The company expects glycogen storage disease type Ia candidate DTX401 to reach the IND stage early next year.

The notable absence from the list of programs about which suitors are excited—and the reason Regenxbio was set to buy Dimension for a knockdown price—is DTX101. That was once Dimension’s top prospect.

However, the release of data from a phase 1/2 trial of the hemophilia B candidate over the first half of the year marked it out as unlikely to succeed, particularly in light of clinical data generated by Spark Therapeutics’ rival gene therapy.

Dimension grew out of Fidelity Biosciences’ belief that gene therapy was ready for the big time.

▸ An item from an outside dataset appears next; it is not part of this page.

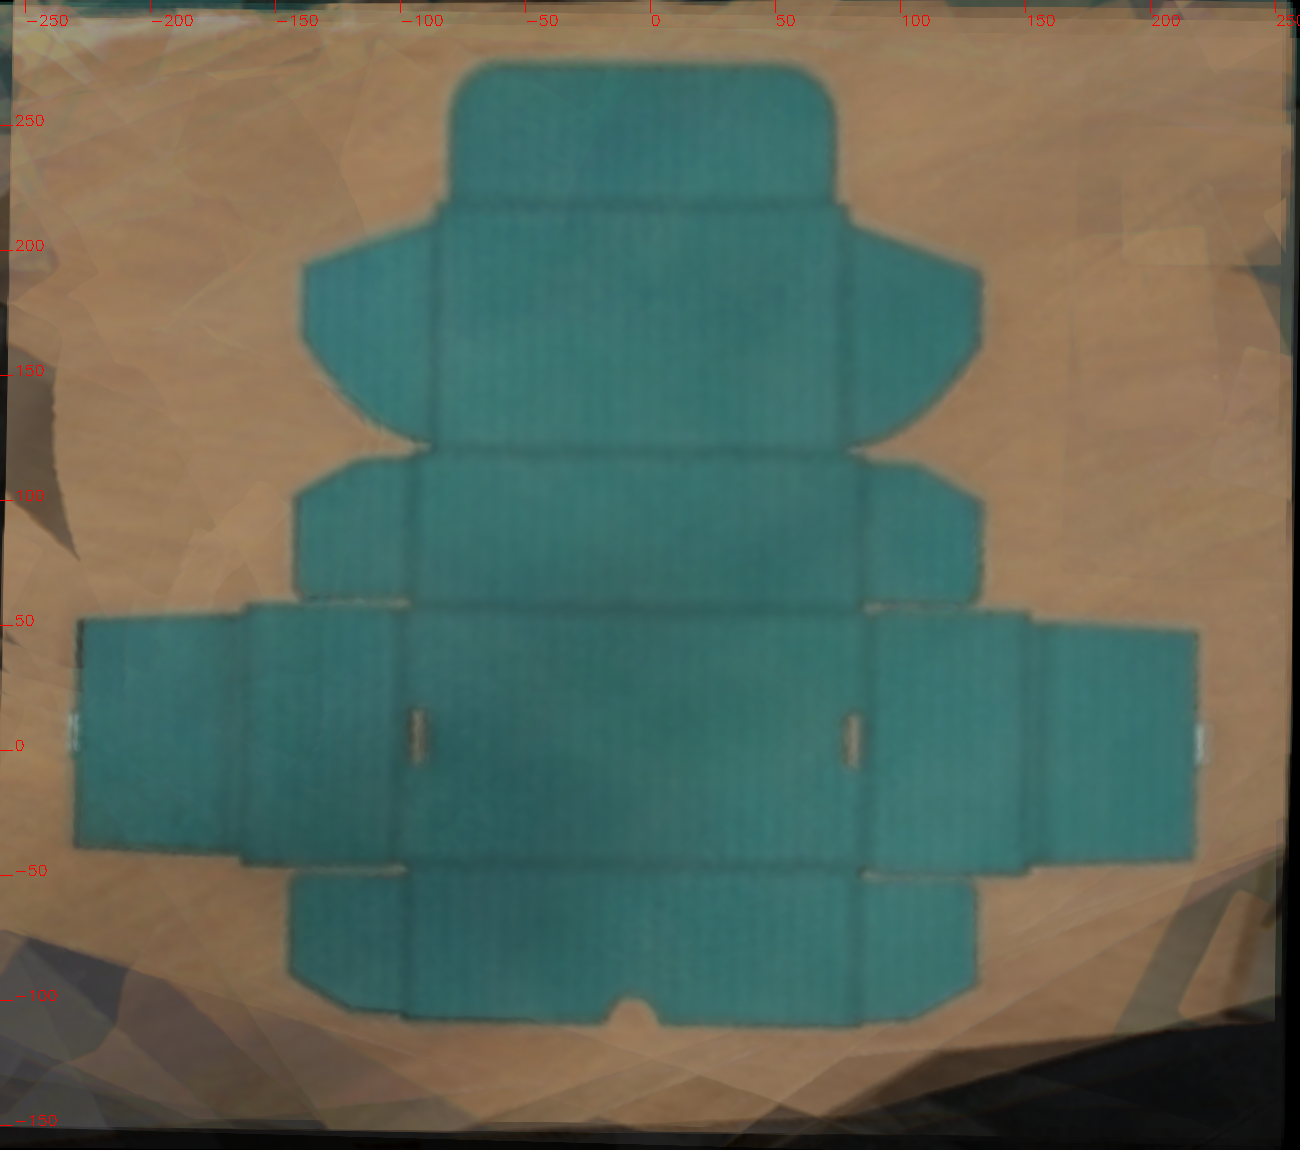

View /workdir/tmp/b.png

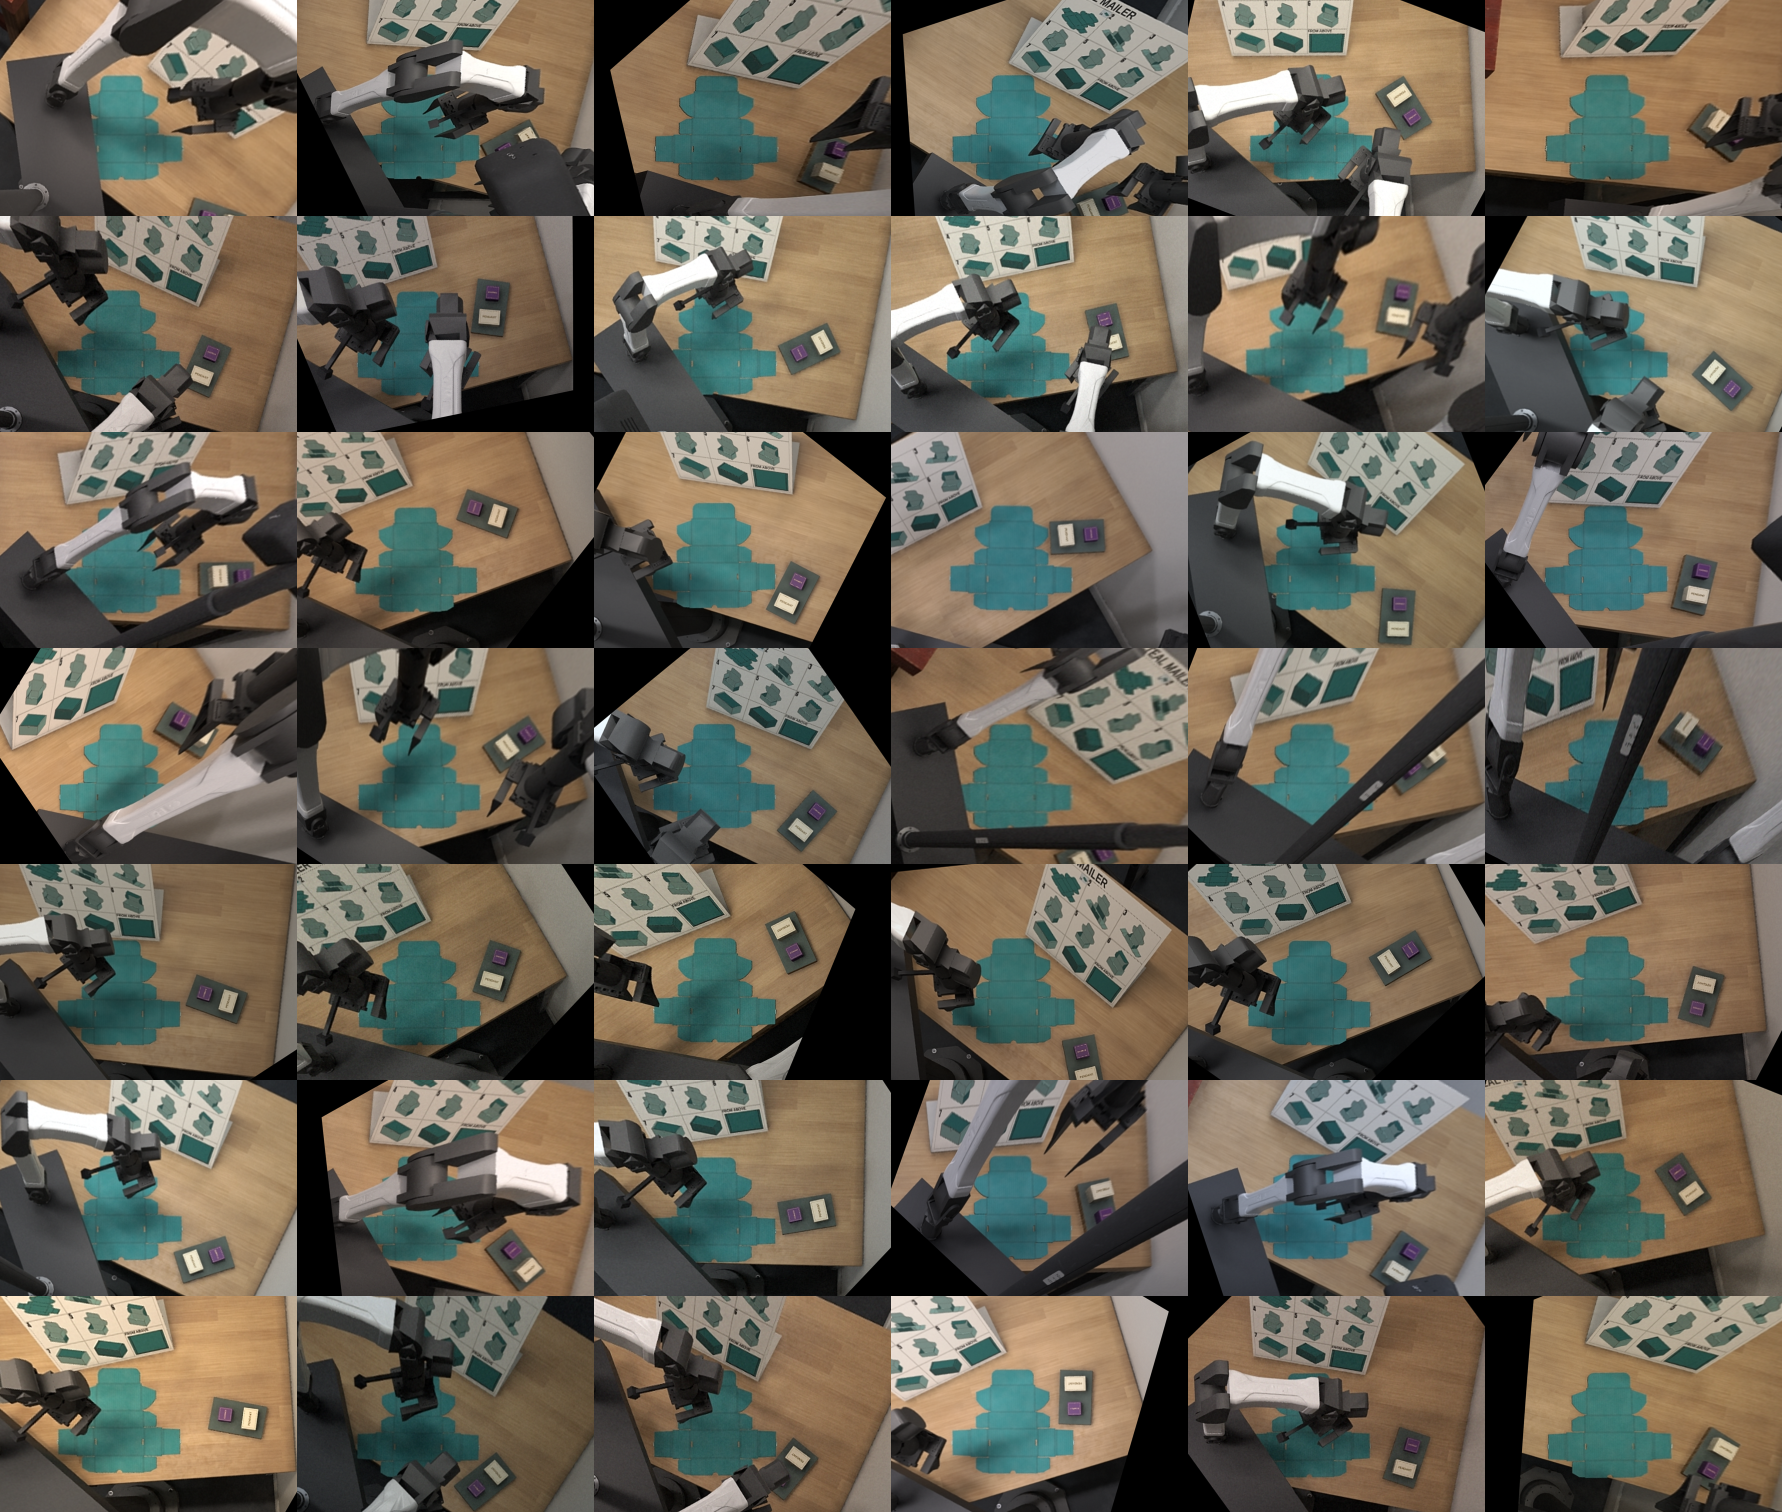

And, having been spawned through an alliance with ReGenX, Dimension quickly pulled in $30 million from Fidelity and OrbiMed, was heralded as having the best AAV technology in the industry, landed a $250 million deal with Bayer, signed up Merck KGaA chief An­nal­isa Jenk­ins as CEO and capped off a busy first year with a Fierce 15 award. An IPO followed late in 2015.

That was about as good as it got for Dimension.

This year, the biotech’s A-list credentials butted up against negative data. The negative data won. Dimension’s market cap went on to slip to $30 million, attracting the interest of Regenxbio and now Ultragenyx.

Today, Dimension’s stock was up nearly 10% premarket, with its market cap at $35 million.